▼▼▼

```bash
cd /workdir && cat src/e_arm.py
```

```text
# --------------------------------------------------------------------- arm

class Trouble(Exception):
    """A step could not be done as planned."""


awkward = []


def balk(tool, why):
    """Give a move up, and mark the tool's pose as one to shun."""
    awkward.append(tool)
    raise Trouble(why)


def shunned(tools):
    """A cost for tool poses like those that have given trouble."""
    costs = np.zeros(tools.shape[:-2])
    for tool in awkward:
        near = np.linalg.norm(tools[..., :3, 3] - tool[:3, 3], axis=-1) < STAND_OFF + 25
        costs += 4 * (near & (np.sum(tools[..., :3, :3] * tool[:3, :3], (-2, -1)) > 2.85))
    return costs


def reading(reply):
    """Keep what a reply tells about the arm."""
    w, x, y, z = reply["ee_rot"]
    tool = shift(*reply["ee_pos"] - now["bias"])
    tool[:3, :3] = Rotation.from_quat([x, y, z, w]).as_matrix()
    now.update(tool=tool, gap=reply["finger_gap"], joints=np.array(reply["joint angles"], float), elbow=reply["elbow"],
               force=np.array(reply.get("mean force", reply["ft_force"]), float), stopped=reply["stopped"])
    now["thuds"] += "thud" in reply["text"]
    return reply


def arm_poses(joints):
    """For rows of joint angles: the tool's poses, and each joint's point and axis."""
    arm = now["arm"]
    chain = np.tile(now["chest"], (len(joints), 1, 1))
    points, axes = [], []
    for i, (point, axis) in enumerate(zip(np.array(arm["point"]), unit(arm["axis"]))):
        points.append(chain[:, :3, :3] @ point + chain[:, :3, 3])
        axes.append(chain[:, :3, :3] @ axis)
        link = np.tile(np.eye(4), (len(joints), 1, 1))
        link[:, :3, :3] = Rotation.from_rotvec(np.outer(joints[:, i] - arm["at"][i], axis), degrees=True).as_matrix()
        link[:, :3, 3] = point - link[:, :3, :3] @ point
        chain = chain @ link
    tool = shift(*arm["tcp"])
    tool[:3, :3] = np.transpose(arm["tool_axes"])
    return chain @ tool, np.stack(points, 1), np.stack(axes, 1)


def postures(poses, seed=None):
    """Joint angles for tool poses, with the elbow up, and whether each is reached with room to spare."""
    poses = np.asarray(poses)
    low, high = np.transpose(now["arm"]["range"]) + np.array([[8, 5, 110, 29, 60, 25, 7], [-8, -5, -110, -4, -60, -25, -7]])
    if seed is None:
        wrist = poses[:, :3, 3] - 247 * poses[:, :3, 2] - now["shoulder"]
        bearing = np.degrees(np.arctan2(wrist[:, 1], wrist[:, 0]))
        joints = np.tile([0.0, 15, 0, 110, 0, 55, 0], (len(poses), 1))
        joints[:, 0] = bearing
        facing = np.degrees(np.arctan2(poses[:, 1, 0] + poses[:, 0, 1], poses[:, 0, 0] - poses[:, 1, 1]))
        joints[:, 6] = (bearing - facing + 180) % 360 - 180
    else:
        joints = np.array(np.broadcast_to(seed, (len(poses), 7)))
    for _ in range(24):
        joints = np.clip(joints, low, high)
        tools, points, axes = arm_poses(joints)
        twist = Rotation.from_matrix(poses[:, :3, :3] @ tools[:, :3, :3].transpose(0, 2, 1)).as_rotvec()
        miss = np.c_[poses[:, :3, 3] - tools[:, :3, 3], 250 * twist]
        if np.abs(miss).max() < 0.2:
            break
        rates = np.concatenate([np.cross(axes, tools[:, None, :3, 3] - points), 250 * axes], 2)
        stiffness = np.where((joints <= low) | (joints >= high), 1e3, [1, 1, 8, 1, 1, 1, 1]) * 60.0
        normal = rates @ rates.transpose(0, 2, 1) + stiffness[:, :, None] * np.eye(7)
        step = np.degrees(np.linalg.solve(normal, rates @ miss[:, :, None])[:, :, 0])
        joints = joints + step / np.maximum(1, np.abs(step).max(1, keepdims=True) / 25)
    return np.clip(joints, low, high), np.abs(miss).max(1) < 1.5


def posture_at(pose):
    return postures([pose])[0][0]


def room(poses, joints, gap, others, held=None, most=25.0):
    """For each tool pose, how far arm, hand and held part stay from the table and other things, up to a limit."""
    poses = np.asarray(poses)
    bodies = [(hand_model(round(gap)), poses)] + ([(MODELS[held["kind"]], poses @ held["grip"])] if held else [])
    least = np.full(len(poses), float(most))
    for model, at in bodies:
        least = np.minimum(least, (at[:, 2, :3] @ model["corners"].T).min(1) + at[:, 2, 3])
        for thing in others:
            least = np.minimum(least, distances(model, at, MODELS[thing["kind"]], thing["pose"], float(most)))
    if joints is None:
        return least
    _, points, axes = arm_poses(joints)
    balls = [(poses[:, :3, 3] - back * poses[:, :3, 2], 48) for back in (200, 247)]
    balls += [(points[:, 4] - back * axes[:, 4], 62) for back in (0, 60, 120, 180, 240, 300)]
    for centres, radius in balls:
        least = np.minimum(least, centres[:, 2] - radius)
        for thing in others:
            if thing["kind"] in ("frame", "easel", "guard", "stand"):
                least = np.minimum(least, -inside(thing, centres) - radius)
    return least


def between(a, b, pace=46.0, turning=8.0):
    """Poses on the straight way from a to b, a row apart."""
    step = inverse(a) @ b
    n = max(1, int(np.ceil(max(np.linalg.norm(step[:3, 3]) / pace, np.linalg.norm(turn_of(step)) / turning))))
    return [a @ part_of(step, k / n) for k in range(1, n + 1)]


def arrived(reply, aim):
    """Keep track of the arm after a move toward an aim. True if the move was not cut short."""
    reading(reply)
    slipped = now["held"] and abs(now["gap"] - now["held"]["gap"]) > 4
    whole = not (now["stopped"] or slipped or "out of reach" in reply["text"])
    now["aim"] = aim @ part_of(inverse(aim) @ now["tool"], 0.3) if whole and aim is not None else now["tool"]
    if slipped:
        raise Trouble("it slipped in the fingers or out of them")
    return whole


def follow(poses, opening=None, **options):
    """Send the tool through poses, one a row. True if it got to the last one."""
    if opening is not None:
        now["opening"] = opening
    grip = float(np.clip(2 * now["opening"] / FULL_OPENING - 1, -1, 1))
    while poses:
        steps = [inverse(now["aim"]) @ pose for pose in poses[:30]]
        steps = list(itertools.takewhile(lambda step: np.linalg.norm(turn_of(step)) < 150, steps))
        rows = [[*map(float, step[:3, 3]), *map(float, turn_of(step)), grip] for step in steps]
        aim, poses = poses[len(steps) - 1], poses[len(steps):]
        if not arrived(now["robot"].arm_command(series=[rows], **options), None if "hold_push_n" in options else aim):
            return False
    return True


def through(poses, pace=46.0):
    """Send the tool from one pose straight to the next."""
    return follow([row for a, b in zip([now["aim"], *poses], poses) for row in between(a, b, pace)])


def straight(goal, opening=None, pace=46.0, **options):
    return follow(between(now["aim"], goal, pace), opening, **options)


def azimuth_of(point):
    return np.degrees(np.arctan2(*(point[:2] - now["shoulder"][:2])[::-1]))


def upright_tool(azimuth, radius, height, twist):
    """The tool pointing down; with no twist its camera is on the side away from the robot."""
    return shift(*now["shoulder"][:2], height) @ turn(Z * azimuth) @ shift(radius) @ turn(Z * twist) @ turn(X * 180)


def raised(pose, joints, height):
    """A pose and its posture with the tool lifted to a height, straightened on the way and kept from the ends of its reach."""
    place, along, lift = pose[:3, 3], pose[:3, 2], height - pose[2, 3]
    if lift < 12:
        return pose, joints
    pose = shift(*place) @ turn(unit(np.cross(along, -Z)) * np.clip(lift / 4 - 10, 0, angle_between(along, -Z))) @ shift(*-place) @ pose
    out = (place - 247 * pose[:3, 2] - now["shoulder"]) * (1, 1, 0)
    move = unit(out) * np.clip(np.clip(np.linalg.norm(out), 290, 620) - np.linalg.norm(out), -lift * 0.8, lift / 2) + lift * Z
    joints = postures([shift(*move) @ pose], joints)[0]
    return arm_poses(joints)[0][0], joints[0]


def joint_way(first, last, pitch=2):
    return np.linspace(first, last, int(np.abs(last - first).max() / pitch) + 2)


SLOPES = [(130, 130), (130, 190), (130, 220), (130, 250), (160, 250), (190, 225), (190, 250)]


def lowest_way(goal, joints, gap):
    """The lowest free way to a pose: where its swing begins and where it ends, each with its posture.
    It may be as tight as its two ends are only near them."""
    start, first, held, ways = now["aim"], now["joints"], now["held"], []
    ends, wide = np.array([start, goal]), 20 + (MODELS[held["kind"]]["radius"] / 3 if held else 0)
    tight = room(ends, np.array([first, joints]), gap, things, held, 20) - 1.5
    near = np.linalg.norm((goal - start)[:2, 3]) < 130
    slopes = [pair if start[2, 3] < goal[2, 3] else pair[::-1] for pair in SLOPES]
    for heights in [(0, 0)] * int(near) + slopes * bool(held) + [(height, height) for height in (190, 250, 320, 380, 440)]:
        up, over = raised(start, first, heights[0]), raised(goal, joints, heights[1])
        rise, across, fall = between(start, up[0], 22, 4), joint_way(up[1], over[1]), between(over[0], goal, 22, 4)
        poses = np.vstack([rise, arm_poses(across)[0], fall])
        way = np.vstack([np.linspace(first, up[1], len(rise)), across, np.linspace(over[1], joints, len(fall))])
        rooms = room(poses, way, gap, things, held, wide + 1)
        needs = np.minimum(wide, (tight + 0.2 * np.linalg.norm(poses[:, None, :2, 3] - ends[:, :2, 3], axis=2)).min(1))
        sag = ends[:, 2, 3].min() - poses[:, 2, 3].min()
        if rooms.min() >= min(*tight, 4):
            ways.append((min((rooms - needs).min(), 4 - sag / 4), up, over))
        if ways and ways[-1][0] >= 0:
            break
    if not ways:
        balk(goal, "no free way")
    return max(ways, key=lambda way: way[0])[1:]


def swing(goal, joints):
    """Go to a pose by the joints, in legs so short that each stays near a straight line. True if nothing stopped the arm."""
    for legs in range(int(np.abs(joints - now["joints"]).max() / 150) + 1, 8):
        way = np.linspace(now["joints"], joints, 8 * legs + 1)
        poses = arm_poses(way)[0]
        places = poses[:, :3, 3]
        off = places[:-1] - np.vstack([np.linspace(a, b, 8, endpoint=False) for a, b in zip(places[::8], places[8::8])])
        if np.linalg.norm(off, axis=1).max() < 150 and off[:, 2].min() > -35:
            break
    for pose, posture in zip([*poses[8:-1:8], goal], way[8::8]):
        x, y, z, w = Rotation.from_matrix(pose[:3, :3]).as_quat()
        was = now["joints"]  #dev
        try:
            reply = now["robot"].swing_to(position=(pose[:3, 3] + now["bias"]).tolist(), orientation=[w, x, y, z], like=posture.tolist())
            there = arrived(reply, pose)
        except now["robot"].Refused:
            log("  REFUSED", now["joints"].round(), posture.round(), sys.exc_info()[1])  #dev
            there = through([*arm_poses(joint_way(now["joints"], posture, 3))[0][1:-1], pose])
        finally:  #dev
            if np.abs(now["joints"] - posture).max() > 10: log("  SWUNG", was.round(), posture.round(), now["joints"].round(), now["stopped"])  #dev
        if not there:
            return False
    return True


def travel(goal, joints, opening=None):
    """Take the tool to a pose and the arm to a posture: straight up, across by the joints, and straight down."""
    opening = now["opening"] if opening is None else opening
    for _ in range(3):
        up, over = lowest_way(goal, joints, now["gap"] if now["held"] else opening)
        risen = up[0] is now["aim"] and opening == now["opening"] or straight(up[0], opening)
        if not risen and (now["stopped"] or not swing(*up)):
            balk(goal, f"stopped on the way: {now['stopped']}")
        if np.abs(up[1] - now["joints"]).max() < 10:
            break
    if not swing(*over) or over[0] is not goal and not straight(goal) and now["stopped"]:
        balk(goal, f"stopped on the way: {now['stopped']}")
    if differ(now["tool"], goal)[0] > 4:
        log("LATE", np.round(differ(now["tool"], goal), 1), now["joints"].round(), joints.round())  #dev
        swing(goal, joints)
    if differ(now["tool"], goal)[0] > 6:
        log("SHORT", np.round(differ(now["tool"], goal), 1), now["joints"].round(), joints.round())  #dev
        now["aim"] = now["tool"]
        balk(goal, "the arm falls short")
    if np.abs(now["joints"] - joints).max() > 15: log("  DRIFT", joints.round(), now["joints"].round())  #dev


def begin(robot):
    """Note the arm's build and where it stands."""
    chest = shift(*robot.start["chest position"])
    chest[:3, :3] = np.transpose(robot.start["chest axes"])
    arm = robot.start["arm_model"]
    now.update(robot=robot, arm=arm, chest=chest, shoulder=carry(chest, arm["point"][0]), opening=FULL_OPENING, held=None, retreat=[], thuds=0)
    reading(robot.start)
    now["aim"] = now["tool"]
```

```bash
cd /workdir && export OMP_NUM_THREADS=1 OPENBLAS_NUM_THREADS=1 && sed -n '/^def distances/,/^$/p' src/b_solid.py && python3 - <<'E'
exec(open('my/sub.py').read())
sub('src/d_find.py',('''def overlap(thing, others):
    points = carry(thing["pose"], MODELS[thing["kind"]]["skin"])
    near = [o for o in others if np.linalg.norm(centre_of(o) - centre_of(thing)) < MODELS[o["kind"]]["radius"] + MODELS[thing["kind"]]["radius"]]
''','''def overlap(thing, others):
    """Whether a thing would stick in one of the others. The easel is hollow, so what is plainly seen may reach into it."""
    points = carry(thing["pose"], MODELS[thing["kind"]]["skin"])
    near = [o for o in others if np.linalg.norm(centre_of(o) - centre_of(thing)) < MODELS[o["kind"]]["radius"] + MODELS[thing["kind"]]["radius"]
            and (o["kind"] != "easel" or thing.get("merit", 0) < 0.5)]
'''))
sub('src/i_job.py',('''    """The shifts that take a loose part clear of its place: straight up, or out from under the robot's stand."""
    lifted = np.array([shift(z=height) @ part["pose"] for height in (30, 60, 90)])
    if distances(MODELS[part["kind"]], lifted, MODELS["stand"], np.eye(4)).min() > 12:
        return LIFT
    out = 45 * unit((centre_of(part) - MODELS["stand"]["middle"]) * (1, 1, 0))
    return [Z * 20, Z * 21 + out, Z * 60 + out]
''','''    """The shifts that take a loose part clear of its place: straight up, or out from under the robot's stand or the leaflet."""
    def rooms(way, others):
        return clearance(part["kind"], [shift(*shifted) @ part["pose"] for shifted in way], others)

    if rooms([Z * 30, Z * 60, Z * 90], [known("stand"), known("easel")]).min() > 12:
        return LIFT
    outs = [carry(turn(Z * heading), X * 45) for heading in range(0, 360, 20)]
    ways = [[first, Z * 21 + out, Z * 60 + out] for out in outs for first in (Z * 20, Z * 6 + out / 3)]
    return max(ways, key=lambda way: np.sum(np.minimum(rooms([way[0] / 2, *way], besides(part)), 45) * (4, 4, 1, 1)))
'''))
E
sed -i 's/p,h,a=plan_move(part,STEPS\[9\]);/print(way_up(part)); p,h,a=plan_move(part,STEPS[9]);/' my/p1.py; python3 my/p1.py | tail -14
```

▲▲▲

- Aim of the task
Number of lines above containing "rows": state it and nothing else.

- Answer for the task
3